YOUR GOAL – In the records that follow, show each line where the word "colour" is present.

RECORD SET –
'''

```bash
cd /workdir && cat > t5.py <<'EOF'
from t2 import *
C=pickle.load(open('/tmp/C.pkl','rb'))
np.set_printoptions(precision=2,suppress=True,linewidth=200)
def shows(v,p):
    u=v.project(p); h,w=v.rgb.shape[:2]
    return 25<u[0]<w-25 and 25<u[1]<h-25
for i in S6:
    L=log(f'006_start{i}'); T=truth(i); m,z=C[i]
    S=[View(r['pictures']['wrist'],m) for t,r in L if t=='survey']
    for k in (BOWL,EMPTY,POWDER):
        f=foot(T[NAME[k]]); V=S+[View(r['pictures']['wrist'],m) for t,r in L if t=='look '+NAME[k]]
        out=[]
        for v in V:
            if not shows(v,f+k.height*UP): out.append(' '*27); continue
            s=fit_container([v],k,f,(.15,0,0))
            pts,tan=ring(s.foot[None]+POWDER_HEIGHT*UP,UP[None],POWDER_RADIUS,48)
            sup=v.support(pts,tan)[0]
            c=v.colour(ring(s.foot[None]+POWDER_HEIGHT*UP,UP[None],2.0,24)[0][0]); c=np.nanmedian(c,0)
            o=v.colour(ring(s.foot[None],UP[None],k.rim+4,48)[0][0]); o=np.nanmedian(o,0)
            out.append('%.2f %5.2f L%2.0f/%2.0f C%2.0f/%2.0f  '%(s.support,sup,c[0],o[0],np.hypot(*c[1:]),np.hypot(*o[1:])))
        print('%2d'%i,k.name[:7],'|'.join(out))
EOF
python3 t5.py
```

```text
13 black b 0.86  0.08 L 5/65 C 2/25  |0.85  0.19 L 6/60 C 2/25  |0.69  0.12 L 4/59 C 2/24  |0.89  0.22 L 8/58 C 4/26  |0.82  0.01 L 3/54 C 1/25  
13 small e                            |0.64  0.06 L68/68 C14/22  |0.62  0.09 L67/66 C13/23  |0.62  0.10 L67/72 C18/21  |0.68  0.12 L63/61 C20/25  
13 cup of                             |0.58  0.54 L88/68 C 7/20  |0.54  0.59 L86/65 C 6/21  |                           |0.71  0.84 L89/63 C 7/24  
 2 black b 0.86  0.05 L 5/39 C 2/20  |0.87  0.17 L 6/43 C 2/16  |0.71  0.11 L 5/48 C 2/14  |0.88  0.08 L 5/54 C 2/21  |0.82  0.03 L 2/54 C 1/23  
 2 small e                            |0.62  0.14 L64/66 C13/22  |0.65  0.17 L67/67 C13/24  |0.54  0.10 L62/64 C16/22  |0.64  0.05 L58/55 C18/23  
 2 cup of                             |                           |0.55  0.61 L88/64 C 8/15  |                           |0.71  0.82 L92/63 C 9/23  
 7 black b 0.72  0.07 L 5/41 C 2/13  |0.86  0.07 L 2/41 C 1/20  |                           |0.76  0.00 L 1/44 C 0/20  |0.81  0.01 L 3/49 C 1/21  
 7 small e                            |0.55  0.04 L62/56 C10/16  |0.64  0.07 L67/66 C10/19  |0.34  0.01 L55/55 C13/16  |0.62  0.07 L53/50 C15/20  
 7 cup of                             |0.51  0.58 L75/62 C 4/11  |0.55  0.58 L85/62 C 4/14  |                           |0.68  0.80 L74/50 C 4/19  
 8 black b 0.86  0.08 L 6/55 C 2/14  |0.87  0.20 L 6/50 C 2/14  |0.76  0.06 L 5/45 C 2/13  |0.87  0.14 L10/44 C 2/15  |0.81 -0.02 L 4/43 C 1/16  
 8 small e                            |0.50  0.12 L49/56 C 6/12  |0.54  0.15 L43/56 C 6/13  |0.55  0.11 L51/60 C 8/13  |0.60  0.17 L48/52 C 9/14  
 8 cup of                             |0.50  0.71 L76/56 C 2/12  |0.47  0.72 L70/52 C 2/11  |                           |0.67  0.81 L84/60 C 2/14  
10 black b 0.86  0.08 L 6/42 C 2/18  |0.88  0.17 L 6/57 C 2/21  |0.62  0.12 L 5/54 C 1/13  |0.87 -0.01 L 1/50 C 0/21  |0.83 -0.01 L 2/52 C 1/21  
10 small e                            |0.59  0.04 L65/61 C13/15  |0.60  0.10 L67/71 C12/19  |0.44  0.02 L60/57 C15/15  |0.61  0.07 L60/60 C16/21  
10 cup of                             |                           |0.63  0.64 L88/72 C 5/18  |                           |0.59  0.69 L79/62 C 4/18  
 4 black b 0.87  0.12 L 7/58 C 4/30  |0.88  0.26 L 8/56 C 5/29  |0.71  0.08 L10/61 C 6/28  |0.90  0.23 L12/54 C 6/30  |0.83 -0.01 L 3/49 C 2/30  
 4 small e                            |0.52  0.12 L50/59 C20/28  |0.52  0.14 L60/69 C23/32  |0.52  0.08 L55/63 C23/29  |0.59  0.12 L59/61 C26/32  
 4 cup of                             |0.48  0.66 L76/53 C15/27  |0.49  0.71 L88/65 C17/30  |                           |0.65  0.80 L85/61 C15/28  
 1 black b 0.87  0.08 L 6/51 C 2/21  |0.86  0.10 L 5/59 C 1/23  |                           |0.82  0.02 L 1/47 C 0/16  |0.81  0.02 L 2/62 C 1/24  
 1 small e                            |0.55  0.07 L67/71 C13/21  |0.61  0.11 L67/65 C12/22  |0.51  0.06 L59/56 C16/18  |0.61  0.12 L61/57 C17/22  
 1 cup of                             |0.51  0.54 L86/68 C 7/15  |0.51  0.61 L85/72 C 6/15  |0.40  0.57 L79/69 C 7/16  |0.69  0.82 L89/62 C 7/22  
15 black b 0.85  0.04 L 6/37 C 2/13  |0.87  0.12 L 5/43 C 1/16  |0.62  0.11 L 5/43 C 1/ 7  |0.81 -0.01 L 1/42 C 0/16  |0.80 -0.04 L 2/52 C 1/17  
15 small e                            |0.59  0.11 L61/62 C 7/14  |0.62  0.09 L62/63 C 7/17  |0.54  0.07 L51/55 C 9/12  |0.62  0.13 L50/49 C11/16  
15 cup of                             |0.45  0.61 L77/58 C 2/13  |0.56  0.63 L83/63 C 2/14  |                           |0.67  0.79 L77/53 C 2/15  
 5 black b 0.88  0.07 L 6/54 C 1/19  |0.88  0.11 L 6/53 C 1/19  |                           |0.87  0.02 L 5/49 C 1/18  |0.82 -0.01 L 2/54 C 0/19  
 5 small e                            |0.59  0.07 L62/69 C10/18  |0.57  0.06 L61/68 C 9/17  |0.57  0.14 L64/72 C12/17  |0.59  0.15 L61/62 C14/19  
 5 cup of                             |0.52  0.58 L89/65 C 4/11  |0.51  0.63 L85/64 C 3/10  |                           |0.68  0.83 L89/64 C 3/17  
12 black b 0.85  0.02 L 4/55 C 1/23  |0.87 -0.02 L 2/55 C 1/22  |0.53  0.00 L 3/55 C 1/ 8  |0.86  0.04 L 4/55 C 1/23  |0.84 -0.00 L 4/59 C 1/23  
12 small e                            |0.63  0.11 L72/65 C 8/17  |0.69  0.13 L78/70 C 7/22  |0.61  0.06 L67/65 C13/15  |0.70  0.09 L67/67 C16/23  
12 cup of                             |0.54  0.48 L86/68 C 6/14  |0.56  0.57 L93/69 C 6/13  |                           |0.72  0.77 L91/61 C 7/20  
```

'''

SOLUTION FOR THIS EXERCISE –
            c=v.colour(ring(s.foot[None]+POWDER_HEIGHT*UP,UP[None],2.0,24)[0][0]); c=np.nanmedian(c,0)
            o=v.colour(ring(s.foot[None],UP[None],k.rim+4,48)[0][0]); o=np.nanmedian(o,0)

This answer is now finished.